Адъютант доложил, что постель давно согрета и что времени уже второй час ночи.

— Чем вы ее согрели — опять раскаленными камнями?

— Опять камнями.

— Это хорошо. Сухое тепло успокаивает старые раны. Ступайте, сейчас приду. — Дождавшись, когда за адъютантом закроется дверь, фельдмаршал перевел взгляд на собравшегося уходить Блюментрита. — Вы чему-то улыбаетесь, генерал? Ваш адъютант не греет вам постель горячими камнями?

— Нет, не греет. Он предпочитает держать под моей подушкой фляжку с армянским коньяком. А улыбался я другому.

— Чему же?

— Вспомнил сегодняшний доклад о радиоперехвате наших связистов. В своем наступательном порыве русские командиры часто бывают безрассудны. В наступательном азарте они бездумно бросают солдат на верную гибель. А это не делает им чести.

— А если поконкретнее.

— Два часа назад связисты доложили мне текст перехваченного донесения. Русский командир стрелкового полка сразу же после освобождения двумя батальонами деревни Прохино доносил старшему командиру, очевидно командиру дивизии или начальнику штаба дивизии, о том, что продолжать наступление на следующий населенный пункт у него нет сил, что ему нужна на полсуток передышка, чтобы закрепиться на достигнутом рубеже и собраться с силами для нового броска на деревню Митяевку. В ответ на это старший командир грозно приказал ему: «Атакуйте противника немедленно!.. Если вы не сделаете этого — пожалеете, но будет поздно».
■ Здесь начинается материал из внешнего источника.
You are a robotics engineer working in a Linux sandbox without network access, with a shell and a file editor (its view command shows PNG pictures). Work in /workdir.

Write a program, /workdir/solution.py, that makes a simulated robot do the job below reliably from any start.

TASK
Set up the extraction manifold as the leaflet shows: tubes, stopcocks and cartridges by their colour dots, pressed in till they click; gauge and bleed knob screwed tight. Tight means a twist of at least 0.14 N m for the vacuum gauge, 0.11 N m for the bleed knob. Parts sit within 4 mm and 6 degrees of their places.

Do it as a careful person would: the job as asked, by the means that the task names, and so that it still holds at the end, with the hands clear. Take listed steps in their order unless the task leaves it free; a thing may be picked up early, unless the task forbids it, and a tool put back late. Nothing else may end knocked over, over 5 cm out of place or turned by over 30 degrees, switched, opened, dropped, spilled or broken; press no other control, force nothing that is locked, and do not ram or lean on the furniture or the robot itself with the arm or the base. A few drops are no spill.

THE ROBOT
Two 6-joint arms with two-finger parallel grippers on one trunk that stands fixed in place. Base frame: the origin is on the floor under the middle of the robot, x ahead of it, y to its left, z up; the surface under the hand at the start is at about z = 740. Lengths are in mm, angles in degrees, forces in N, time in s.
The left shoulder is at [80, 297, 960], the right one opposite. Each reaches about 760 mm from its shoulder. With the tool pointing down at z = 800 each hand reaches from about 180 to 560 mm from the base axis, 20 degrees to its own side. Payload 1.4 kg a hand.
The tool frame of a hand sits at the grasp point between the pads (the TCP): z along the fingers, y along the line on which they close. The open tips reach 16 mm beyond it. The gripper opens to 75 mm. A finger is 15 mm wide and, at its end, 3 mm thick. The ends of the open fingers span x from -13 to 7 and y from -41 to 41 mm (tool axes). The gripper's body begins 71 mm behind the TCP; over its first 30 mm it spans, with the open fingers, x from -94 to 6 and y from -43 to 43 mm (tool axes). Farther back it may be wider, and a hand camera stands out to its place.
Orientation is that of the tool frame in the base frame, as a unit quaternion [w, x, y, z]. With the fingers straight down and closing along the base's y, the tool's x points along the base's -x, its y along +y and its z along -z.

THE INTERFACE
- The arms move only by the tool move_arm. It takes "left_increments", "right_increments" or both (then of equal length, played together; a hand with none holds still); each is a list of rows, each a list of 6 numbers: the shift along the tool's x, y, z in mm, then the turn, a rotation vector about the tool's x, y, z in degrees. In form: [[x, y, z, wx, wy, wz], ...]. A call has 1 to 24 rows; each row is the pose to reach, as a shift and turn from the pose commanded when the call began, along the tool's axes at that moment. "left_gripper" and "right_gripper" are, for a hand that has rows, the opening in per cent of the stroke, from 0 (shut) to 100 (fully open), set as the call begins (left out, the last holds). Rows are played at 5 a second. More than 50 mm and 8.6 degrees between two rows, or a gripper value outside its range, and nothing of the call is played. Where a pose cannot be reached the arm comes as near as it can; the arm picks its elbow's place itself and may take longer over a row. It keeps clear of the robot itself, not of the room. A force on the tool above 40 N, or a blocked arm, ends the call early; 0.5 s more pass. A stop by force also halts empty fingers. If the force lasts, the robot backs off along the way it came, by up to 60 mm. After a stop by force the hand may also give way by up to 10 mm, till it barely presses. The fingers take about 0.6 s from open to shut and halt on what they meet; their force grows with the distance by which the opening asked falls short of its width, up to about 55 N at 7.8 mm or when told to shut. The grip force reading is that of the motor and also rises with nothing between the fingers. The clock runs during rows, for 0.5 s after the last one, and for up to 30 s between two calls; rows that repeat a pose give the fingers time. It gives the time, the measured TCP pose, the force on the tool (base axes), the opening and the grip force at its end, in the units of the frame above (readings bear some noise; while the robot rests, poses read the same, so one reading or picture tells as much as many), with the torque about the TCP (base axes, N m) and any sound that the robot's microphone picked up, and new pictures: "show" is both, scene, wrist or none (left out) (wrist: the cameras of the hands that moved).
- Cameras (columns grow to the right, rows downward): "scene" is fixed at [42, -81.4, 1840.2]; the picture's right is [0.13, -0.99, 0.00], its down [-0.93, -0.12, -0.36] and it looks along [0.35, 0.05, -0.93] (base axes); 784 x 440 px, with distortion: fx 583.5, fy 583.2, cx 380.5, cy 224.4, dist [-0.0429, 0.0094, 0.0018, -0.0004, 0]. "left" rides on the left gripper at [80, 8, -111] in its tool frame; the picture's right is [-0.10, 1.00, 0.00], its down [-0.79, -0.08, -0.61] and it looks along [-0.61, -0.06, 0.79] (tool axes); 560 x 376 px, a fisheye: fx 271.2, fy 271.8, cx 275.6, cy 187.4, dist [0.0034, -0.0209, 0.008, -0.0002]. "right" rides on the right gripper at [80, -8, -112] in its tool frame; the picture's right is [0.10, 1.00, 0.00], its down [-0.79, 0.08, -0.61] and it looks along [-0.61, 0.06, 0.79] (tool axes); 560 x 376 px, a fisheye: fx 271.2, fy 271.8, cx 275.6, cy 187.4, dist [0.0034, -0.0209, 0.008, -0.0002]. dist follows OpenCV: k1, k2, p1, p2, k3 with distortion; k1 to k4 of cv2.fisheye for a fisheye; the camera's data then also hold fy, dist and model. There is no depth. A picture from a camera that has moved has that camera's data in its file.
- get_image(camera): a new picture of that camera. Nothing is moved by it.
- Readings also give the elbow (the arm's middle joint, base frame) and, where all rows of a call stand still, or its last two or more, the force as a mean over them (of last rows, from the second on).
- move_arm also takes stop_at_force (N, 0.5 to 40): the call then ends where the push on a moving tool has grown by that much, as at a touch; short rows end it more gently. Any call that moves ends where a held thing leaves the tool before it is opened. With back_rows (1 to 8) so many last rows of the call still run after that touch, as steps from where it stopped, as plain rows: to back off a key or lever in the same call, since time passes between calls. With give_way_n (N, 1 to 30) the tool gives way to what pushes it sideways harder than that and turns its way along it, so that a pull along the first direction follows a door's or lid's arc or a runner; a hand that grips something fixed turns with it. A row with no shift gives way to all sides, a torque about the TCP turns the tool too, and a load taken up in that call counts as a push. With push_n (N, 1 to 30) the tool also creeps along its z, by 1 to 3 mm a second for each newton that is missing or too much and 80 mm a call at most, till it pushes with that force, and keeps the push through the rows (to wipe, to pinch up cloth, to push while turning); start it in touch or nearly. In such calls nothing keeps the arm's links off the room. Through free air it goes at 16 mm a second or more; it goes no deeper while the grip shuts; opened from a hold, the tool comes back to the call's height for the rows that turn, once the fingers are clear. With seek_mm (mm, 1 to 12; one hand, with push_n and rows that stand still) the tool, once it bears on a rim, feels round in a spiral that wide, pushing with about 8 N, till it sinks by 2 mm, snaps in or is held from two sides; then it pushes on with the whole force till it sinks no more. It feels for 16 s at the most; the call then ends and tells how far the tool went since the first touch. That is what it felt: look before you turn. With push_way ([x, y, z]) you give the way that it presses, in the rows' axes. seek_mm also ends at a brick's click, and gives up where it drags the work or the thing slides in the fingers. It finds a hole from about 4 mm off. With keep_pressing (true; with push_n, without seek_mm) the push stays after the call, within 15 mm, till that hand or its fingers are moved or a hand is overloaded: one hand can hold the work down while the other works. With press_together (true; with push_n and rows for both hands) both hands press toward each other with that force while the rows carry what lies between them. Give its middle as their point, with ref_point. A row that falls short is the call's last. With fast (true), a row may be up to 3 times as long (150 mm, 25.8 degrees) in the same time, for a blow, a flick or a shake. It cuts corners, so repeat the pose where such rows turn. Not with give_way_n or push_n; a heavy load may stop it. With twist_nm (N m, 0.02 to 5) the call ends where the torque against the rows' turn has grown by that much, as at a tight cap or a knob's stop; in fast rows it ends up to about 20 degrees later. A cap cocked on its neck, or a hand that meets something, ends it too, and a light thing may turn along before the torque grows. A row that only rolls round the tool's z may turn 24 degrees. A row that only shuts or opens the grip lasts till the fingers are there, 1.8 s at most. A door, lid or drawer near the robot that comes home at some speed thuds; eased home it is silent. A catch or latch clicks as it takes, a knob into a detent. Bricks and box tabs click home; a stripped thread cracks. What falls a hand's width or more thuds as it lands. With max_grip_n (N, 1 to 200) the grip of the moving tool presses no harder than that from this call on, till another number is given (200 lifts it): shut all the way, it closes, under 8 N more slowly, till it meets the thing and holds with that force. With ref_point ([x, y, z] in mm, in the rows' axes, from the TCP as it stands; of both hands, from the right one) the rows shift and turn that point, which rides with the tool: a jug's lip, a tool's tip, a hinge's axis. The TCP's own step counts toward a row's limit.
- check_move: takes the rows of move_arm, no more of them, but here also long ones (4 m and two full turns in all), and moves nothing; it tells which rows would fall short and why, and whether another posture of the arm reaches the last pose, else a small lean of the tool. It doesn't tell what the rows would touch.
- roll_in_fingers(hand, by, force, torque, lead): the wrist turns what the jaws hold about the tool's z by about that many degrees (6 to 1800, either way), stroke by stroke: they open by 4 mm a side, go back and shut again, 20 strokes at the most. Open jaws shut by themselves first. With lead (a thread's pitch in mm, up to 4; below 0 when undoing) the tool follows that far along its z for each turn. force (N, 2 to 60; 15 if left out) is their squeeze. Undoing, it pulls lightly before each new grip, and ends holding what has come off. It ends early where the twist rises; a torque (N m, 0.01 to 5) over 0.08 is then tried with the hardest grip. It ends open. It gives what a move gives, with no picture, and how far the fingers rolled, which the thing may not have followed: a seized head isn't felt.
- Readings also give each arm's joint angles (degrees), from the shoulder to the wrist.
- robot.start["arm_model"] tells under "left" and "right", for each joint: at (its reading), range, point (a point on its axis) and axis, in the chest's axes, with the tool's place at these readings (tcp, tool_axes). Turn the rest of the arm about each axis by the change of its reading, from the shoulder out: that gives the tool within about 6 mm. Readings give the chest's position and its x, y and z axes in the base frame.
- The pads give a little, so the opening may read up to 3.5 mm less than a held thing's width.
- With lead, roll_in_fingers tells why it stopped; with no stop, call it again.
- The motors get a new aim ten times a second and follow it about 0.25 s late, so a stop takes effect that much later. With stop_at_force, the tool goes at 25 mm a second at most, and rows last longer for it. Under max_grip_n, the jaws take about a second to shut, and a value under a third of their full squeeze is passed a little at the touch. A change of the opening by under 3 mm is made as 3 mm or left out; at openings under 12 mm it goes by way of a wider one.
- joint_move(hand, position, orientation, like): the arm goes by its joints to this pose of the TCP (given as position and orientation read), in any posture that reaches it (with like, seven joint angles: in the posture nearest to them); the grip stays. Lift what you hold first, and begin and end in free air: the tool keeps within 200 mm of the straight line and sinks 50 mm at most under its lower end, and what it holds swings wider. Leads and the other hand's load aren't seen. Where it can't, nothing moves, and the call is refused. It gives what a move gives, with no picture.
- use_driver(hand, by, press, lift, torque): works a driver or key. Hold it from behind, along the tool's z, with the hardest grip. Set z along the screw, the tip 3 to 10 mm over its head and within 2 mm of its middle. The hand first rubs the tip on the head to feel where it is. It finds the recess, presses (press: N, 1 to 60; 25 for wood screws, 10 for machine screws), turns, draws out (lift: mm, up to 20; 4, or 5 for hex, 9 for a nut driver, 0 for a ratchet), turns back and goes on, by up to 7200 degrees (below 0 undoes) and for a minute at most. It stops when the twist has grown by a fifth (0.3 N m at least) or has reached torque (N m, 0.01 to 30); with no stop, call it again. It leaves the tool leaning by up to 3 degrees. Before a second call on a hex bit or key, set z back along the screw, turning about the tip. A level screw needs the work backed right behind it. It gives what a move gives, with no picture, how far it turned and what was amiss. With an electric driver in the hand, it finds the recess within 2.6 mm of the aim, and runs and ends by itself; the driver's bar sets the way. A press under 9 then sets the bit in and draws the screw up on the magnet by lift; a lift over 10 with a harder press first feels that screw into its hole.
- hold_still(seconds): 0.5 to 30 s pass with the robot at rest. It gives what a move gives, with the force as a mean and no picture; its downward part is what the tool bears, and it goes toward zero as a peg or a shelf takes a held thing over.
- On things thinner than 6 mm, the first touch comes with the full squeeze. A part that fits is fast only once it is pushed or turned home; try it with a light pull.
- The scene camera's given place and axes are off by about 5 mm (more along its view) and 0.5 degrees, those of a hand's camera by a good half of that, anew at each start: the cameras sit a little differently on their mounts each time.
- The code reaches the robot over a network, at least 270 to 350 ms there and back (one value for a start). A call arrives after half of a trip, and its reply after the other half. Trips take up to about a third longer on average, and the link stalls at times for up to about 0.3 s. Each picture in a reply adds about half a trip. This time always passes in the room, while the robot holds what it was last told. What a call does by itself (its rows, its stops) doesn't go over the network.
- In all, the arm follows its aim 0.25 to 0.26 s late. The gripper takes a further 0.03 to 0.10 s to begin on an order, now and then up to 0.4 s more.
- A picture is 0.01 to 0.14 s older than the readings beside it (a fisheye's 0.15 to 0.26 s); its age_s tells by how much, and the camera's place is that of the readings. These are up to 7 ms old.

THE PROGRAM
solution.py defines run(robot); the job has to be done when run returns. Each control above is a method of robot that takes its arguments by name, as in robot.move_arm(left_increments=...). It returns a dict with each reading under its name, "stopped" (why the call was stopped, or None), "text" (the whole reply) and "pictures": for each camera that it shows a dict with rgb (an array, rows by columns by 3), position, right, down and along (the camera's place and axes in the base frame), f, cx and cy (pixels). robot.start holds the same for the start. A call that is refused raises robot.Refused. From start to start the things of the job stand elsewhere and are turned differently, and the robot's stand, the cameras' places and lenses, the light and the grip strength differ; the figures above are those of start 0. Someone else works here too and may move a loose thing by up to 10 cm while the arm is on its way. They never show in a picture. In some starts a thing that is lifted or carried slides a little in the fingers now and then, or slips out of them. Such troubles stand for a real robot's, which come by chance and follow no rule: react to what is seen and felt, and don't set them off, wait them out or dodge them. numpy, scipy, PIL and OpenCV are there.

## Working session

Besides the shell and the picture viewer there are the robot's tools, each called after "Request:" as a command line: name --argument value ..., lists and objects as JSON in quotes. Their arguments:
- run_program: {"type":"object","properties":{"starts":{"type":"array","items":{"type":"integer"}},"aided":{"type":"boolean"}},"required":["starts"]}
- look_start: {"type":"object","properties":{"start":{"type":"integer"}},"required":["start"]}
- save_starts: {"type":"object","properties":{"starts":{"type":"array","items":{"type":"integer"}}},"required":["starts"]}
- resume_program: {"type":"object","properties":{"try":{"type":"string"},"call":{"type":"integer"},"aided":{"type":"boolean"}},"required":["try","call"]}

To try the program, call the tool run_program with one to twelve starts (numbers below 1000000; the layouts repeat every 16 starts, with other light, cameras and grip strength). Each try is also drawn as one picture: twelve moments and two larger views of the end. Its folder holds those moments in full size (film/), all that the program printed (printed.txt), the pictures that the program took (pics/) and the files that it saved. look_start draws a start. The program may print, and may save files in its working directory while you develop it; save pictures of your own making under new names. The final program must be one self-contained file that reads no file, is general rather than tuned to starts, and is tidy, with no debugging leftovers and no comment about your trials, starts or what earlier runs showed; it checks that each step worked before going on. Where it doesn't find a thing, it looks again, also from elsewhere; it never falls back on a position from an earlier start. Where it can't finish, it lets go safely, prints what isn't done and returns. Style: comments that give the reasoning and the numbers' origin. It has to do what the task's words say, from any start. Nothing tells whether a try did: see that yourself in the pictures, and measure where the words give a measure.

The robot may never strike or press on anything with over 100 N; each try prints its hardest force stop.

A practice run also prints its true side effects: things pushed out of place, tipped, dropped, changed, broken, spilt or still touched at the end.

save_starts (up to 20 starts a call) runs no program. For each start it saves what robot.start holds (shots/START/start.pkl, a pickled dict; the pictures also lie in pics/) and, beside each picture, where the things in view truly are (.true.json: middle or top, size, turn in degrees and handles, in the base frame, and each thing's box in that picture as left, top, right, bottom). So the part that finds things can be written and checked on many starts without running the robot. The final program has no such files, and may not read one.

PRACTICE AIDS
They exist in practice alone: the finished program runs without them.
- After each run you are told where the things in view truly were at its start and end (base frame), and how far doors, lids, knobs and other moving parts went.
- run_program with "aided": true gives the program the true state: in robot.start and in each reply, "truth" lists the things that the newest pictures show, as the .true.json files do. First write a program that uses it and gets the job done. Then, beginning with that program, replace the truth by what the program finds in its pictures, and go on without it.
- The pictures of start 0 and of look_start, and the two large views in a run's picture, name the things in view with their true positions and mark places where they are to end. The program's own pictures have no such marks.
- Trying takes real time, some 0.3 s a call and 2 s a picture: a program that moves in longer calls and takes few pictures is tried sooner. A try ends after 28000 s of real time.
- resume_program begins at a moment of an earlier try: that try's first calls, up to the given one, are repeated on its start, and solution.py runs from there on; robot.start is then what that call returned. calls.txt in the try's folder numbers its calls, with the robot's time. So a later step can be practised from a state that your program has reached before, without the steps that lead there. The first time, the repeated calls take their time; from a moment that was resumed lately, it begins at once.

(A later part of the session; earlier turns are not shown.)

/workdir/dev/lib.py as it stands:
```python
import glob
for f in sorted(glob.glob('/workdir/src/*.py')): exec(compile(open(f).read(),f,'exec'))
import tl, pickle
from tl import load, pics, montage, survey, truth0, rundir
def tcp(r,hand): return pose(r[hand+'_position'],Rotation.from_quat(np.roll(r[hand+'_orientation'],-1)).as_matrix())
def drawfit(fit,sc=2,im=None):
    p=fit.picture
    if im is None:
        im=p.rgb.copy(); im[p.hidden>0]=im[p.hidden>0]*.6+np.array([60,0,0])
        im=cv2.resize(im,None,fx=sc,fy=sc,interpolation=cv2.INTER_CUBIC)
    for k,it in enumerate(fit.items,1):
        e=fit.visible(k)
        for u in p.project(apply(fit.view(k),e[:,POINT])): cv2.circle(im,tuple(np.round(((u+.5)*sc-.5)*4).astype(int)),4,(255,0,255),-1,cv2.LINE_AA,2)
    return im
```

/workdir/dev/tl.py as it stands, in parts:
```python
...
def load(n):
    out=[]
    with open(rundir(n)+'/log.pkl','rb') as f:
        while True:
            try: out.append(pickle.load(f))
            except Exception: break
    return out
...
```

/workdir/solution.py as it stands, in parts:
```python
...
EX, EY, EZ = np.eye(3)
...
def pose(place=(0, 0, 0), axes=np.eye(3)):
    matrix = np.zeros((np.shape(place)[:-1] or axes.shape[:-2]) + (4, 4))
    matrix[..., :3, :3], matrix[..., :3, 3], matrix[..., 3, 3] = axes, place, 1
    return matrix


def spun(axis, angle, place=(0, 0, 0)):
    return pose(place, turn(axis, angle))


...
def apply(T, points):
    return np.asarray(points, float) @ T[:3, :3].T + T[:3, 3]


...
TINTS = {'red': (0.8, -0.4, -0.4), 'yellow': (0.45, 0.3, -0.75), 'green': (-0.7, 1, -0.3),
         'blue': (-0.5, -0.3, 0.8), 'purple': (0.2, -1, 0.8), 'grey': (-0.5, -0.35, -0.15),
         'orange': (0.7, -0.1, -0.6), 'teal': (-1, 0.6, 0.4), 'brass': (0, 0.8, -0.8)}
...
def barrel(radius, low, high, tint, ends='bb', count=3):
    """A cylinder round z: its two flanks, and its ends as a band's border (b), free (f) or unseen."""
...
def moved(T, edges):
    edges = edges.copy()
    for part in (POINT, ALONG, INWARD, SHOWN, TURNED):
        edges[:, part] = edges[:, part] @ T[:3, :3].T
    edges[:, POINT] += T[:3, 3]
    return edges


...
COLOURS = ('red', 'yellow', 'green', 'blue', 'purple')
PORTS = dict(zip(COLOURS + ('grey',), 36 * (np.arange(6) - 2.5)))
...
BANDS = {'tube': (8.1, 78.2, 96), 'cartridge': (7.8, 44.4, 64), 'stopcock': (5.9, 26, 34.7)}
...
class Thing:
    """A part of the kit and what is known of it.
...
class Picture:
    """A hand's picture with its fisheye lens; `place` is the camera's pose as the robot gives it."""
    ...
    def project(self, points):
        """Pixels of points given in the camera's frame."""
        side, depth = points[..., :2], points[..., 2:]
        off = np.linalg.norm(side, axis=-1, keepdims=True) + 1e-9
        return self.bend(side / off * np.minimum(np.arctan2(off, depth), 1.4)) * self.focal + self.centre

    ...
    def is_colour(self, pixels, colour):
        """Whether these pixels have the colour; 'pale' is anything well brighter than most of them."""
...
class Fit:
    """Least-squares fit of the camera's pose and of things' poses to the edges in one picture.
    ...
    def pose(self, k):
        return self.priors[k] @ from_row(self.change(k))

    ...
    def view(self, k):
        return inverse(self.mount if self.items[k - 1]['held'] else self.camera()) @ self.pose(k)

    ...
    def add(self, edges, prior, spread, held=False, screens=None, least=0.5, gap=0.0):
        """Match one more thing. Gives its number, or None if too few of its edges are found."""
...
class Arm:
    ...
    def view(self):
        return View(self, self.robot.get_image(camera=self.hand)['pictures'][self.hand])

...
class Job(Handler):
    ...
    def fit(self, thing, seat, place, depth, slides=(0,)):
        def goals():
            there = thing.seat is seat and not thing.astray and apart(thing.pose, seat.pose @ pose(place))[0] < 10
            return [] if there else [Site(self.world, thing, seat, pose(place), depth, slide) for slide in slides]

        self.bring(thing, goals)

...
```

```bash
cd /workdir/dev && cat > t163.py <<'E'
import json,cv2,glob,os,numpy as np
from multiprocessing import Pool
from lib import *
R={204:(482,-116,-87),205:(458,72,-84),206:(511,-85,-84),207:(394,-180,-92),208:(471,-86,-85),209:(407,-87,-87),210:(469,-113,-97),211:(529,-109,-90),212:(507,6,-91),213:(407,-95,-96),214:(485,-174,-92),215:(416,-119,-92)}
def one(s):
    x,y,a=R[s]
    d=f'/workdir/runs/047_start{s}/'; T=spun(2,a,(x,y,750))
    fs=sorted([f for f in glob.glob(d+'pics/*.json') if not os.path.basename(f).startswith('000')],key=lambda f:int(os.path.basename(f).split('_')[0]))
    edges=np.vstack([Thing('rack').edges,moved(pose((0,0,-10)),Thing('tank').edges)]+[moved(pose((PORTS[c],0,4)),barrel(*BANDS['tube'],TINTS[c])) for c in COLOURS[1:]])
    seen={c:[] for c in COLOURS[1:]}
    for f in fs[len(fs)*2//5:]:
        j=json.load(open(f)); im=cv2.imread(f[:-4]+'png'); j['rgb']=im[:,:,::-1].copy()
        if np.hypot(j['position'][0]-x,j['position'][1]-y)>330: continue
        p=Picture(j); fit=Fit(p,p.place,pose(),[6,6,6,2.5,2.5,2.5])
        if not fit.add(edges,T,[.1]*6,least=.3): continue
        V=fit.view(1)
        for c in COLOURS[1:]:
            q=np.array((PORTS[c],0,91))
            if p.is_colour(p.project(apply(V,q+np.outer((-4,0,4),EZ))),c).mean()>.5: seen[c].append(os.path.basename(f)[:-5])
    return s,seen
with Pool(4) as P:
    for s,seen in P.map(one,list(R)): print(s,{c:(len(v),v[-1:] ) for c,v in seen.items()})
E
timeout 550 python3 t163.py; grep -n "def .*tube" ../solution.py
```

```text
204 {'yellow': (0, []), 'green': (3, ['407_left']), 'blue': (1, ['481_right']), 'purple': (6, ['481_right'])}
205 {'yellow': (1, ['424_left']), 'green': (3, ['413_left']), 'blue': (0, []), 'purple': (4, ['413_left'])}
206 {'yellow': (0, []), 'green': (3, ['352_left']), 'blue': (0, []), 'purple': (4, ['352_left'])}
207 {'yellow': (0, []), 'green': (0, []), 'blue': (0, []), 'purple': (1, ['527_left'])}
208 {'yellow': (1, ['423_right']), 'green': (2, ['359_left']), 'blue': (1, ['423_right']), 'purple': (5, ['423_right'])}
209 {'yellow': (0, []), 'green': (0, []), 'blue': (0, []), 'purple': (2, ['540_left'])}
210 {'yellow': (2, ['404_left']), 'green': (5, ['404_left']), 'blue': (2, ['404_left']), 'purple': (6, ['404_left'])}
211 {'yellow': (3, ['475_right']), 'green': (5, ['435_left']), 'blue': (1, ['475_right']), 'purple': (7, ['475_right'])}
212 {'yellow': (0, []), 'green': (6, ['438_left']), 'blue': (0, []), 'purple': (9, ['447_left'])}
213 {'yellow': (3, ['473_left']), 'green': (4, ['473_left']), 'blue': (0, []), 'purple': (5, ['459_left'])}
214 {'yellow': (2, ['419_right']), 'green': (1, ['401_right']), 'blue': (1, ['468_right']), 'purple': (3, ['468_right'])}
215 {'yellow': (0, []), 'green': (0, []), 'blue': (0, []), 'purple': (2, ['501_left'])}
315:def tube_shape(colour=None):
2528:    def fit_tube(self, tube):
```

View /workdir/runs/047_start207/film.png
— Чему же вы удивляетесь, генерал? Разве мы не получаем подобные угрожающие команды из Берлина в моменты, когда нам крайне необходима передышка?

— Получаем… К сожалению… И они обходятся нам дорого.

— И как же вы отреагировали на донесение ваших связистов-перехватчиков?

— Я приказал срочно перебросить в район Митяевки танковую роту и мотострелковый батальон. Они вовремя успели занять огневые позиции и приготовиться к контратаке.

— И каков результат?

— Два батальона русского полка до последнего солдата полегли под этой злополучной для русских Митяевкой. В эту атаку они пошли без танков.

— А командир полка?

— Разделил участь своих солдат. Но и наши потери значительны. Дело дошло до рукопашной. Но вовремя подоспели наши танки и самоходки. Они довершили дело.